Kevin McCarthy disavows the 30% national sales tax he promised a vote on to win the House Presidents’ race
Among the things House Speaker Kevin McCarthy (R-Calif.) promised a group of 20 hard-right supporters in order to win the president’s gavel was a vote on legislation that would scrap the system internal revenue and the US tax system and replace it with a 30% national sales tax. Rep. Buddy Carter (R-Ga.) has already filed legislation for this “fair tax law,” but McCarthy told reporters on Tuesday, he opposes the bill.
McCarthy is not alone. Three GOP congressmen from New York’s swing districts have already pledged to vote against it, condemning the long-term legislation.

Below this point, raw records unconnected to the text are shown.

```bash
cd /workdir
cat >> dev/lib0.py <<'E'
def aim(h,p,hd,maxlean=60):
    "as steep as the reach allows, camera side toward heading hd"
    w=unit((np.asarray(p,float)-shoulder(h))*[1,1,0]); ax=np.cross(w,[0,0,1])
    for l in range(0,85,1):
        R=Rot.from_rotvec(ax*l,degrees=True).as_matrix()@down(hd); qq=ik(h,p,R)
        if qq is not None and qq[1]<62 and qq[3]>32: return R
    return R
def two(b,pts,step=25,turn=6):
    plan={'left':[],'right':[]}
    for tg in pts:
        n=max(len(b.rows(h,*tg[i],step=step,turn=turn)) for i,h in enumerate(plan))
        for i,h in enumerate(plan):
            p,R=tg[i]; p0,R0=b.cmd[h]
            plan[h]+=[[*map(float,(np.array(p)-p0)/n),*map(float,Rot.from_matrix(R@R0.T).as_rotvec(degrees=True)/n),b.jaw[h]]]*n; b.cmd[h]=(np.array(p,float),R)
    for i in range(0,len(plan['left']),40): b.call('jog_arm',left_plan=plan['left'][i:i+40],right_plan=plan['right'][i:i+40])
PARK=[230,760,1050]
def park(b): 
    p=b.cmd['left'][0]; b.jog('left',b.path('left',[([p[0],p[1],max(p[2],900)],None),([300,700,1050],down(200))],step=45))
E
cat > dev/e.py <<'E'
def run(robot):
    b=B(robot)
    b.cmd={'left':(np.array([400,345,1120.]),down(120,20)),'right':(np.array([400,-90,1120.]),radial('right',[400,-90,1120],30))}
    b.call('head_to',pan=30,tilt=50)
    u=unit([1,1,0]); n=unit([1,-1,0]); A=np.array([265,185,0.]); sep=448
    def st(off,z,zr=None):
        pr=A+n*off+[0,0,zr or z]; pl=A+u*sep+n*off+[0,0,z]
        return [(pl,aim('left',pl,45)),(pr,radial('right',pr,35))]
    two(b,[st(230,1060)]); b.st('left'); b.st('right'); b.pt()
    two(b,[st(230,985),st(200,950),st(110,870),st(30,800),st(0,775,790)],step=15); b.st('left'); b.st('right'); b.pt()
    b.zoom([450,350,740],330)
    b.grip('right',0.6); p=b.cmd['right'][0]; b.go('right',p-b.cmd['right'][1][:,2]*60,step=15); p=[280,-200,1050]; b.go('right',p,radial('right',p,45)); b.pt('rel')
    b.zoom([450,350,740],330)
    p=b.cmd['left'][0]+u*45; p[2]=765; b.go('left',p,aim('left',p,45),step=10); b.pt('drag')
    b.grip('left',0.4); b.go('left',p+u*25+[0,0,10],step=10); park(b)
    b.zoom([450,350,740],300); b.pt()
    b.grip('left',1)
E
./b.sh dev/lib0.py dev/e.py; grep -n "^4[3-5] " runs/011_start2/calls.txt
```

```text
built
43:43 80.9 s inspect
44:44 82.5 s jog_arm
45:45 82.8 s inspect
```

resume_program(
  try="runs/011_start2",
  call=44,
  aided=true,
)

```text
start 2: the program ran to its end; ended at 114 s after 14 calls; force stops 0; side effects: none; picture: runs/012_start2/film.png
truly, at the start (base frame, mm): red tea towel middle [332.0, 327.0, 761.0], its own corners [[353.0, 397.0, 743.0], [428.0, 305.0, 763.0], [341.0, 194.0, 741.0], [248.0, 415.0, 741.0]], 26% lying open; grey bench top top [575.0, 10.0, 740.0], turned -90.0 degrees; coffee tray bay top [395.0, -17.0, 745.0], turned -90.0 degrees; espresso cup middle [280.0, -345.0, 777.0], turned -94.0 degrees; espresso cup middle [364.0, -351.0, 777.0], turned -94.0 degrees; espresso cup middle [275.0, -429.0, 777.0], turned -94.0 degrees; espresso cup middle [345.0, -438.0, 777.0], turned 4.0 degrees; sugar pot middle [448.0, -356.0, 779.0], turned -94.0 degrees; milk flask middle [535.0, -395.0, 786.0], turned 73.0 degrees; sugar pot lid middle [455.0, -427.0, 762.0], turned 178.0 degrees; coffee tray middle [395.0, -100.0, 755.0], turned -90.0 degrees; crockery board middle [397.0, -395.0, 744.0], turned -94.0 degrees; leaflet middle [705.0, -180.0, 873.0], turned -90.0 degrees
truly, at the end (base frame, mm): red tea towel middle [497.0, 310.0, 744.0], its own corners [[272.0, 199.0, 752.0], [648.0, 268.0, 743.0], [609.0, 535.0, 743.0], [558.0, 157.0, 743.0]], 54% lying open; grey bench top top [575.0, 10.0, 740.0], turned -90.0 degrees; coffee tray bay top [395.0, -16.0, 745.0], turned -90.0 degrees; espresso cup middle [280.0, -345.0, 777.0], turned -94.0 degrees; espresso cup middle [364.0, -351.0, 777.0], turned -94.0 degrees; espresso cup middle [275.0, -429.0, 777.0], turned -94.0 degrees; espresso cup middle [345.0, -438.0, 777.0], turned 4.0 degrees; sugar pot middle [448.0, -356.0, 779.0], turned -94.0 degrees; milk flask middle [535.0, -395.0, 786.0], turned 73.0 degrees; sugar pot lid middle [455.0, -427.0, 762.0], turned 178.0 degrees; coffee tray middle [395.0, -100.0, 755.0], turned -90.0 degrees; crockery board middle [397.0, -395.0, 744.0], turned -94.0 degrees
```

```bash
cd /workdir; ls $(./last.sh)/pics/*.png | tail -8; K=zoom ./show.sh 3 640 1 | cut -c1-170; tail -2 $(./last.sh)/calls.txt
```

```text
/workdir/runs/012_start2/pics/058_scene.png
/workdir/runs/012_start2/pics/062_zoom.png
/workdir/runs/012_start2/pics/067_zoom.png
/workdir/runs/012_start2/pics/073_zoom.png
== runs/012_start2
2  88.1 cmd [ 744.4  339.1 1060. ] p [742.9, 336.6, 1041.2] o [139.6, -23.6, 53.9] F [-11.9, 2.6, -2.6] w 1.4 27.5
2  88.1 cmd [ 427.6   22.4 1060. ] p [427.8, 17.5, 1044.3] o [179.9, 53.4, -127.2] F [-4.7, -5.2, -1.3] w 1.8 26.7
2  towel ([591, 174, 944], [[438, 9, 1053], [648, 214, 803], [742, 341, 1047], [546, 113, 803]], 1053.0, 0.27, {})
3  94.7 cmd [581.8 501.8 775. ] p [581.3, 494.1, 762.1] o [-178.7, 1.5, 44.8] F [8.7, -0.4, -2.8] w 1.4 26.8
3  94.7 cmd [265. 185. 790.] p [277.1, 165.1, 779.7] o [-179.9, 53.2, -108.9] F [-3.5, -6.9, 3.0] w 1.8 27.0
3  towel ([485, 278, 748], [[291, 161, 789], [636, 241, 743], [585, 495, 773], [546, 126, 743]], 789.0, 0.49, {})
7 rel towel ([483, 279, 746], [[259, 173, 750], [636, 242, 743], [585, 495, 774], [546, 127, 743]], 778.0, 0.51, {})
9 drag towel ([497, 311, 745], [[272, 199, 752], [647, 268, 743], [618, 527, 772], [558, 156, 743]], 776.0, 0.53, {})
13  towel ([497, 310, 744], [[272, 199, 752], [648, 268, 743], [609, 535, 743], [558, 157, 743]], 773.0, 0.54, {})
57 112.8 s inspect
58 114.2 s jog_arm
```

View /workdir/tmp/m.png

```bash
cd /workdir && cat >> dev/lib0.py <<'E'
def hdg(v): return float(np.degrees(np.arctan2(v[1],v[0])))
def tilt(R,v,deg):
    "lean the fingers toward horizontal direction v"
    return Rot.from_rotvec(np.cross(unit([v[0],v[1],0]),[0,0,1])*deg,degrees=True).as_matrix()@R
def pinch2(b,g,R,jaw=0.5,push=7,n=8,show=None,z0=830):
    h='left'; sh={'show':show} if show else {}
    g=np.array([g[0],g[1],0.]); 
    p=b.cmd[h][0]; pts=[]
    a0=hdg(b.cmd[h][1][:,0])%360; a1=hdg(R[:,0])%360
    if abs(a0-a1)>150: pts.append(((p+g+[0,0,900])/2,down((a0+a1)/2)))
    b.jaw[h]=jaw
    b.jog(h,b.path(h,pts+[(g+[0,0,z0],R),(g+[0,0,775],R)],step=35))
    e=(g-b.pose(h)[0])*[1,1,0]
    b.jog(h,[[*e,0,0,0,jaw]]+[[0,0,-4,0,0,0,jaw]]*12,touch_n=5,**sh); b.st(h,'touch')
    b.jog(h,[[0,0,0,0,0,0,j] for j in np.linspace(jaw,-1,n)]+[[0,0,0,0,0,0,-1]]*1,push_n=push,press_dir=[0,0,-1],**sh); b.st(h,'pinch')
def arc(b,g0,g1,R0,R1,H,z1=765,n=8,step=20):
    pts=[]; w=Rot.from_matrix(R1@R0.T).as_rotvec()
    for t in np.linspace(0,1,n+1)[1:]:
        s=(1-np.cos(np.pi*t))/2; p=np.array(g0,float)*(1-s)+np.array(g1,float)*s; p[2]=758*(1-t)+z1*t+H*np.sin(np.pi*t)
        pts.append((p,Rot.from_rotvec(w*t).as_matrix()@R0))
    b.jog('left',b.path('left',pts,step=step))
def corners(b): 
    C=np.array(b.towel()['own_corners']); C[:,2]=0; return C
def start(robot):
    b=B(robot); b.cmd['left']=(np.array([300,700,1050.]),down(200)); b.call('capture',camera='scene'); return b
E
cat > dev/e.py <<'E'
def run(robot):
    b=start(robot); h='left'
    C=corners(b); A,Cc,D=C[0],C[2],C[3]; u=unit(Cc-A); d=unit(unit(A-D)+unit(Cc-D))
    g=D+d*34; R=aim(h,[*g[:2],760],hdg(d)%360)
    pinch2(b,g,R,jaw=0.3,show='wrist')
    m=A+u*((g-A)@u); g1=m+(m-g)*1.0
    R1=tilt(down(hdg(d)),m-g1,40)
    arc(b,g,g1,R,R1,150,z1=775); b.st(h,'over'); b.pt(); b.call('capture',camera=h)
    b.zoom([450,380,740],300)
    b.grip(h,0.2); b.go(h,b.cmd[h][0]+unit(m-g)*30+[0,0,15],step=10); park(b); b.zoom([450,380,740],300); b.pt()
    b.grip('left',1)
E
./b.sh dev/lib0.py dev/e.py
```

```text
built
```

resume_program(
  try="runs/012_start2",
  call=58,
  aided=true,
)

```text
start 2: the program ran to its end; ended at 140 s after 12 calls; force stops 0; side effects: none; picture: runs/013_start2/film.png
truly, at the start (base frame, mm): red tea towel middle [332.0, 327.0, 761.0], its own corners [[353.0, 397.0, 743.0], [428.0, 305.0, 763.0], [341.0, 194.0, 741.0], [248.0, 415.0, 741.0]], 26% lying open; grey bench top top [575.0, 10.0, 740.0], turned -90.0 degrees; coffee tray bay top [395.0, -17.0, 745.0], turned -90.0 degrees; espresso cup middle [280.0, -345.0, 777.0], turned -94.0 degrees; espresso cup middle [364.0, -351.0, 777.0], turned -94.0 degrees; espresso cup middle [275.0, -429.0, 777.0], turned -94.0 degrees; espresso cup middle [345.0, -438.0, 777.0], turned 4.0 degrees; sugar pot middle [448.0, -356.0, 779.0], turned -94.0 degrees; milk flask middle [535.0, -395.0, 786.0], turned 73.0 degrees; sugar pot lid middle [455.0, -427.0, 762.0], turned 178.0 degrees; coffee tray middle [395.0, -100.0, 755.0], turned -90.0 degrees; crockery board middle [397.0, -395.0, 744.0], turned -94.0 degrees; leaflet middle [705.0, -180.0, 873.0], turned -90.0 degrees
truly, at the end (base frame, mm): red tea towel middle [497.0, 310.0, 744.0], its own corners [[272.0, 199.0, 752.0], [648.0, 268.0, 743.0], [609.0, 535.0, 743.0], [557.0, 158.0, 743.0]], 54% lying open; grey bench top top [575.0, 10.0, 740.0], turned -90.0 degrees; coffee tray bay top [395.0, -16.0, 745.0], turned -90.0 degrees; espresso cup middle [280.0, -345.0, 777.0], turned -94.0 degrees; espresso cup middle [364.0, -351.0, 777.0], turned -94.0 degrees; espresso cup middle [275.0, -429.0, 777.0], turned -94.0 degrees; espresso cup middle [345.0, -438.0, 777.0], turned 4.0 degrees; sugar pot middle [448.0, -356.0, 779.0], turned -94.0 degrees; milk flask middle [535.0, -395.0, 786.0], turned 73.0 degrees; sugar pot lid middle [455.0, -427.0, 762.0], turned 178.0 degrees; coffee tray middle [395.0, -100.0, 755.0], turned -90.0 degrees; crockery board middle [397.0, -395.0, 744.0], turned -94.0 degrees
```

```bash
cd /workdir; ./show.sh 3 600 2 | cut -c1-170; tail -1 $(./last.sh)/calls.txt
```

Anti-tax activist Grover Norquist called the high national sales tax a “political gift for [President] Biden and the Democrats,” told Semafor that the Tax Fairness Act is “the first significant problem created for the Republican Party by the 20 people who thought there was no downside to the approach that they adopted”. The Wall Street Journal the editorial board agreed and suggested that if “Carter and other supporters insist on a masochistic vote, the GOP could invoke the Freedom Caucus’ ‘lawful order’ demand and kill the Fair Tax in the Ways and Means Committee. .”
And that’s the approach McCarthy and his allies are taking, Axios reports. “Any member’s legislative proposal should go through committee in the regular order, have hearings, be annotated and subject to amendments,” said Rep. French Hill (R-Ark.), One of McCarthy’s negotiators. Extremists may believe they were promised a floor vote on the bill, Axios reports, but top Republicans say McCarthy has only pledged to give the bill a committee hearing.
Replacing all current federal taxes with a national sales tax “is not a new idea,” or a popular idea, notes CNN. An independent analysis of a similar national sales tax in 2011 “found that, on average, most income groups would pay more tax than they did under the federal tax system at the time – with the exception of the top 5% who would benefit from a tax reduction. Unsurprisingly, “outside the deepest trenches of conservatism, a 30% sales tax is mostly seen as an obvious political loser,” Semafor adds. “Democrats, for their part, find it hard to believe their luck that their opponents can get attached to it.”